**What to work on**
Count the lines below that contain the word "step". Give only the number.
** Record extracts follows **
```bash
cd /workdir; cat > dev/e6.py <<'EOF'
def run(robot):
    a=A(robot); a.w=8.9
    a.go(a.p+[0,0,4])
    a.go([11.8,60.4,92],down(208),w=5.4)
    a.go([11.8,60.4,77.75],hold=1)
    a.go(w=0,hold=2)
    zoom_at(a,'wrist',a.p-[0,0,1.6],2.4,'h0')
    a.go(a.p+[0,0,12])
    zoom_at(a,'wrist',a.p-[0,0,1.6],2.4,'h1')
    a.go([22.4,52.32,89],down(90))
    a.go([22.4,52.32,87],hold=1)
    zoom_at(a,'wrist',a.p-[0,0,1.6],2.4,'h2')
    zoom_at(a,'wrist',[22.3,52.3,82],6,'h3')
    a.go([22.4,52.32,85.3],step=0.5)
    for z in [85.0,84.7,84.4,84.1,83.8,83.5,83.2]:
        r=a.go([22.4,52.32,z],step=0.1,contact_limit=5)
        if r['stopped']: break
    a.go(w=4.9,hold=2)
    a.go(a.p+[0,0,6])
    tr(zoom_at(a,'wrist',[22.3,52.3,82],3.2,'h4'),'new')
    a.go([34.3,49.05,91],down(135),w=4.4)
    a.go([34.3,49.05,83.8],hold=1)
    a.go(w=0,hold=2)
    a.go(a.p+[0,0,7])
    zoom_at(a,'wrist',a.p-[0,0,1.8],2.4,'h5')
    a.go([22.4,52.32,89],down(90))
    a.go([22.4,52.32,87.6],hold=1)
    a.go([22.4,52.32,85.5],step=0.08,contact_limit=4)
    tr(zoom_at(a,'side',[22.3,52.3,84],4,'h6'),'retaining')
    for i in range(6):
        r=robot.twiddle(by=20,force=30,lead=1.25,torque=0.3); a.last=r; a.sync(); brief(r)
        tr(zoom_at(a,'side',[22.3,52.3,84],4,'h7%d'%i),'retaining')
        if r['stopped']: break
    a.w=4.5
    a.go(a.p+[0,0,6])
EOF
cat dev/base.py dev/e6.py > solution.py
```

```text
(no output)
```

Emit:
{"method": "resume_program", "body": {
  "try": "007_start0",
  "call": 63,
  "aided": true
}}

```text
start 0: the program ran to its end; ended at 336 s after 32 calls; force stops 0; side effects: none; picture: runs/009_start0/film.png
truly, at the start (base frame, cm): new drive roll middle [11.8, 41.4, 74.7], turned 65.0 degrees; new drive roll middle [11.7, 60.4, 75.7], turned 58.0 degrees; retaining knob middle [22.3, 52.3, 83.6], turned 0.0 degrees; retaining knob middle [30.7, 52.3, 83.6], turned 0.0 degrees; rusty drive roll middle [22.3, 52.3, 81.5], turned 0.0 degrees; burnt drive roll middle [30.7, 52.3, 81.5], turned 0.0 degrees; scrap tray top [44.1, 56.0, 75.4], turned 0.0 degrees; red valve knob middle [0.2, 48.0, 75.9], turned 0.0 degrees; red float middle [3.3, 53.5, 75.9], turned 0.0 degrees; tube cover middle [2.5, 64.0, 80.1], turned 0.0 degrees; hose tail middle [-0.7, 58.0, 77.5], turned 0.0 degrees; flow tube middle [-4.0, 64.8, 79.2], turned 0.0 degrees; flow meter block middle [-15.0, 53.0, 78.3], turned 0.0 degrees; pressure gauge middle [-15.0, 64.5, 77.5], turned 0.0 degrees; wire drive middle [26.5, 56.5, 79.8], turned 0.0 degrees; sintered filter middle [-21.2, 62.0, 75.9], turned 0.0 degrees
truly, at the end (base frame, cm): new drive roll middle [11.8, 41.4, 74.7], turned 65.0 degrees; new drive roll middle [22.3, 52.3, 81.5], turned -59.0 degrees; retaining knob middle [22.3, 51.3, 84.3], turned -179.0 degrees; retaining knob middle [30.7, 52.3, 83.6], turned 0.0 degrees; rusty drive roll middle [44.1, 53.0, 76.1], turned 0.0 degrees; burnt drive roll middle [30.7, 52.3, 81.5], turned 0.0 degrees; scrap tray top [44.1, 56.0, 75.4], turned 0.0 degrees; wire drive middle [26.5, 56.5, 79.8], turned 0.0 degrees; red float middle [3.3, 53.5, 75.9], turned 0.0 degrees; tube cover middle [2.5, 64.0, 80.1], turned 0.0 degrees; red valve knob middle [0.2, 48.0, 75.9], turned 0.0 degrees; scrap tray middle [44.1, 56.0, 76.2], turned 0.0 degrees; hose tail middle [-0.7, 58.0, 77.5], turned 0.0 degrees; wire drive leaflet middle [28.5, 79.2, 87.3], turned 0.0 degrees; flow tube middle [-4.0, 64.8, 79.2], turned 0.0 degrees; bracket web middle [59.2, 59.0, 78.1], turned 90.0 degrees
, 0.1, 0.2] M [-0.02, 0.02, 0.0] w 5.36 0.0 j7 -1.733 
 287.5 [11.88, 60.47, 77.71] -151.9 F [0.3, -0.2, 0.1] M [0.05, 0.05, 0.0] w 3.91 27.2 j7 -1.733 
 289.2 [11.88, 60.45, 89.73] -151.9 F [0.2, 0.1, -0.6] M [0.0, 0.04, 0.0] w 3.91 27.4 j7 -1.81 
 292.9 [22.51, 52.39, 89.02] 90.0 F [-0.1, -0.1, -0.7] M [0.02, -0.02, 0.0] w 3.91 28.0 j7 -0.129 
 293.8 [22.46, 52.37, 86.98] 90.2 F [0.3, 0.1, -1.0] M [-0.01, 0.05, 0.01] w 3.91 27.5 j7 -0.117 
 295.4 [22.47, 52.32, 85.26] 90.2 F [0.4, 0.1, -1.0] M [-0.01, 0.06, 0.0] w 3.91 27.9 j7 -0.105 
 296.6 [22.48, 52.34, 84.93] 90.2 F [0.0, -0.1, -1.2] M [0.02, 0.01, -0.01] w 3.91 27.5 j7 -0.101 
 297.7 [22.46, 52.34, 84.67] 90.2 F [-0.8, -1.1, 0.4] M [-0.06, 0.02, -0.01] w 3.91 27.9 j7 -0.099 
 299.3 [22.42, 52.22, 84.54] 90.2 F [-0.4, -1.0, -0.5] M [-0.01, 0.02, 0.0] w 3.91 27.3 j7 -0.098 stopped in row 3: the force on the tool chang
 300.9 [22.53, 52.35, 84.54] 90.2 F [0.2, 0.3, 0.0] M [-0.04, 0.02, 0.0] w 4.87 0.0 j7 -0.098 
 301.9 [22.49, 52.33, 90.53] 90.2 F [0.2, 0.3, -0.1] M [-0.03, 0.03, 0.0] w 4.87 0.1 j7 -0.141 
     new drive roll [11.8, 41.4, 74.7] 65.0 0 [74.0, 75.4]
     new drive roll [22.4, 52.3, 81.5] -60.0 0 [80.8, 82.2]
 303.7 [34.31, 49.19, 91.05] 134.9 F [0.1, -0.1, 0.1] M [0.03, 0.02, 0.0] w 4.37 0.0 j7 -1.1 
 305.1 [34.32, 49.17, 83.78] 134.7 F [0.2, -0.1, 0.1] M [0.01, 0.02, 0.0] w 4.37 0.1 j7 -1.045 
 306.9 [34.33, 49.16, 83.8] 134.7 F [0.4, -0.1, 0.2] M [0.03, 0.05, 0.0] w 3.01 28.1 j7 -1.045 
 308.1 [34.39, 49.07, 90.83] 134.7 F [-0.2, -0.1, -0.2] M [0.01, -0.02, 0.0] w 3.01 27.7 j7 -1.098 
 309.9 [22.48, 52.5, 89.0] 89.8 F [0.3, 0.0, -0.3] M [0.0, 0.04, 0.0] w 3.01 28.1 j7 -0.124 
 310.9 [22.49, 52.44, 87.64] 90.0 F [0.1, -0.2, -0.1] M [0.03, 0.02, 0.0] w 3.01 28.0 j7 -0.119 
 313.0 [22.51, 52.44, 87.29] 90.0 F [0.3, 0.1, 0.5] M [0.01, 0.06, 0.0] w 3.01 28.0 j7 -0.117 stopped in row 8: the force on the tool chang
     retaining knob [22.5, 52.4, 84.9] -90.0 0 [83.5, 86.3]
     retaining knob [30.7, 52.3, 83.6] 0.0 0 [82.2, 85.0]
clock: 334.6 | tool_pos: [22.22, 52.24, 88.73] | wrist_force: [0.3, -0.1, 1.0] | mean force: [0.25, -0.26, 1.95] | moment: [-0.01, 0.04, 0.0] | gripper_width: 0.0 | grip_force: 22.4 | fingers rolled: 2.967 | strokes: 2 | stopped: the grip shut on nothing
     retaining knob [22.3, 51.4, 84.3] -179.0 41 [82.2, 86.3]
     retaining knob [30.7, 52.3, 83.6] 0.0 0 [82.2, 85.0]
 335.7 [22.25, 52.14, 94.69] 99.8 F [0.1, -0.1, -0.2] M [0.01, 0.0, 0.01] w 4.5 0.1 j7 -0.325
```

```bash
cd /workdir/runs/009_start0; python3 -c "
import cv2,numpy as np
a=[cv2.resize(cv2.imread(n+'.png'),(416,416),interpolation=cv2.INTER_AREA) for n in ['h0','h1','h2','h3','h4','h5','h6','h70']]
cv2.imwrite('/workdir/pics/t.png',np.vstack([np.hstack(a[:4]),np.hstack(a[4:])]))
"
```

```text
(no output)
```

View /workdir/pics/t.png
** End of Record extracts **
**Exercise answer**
3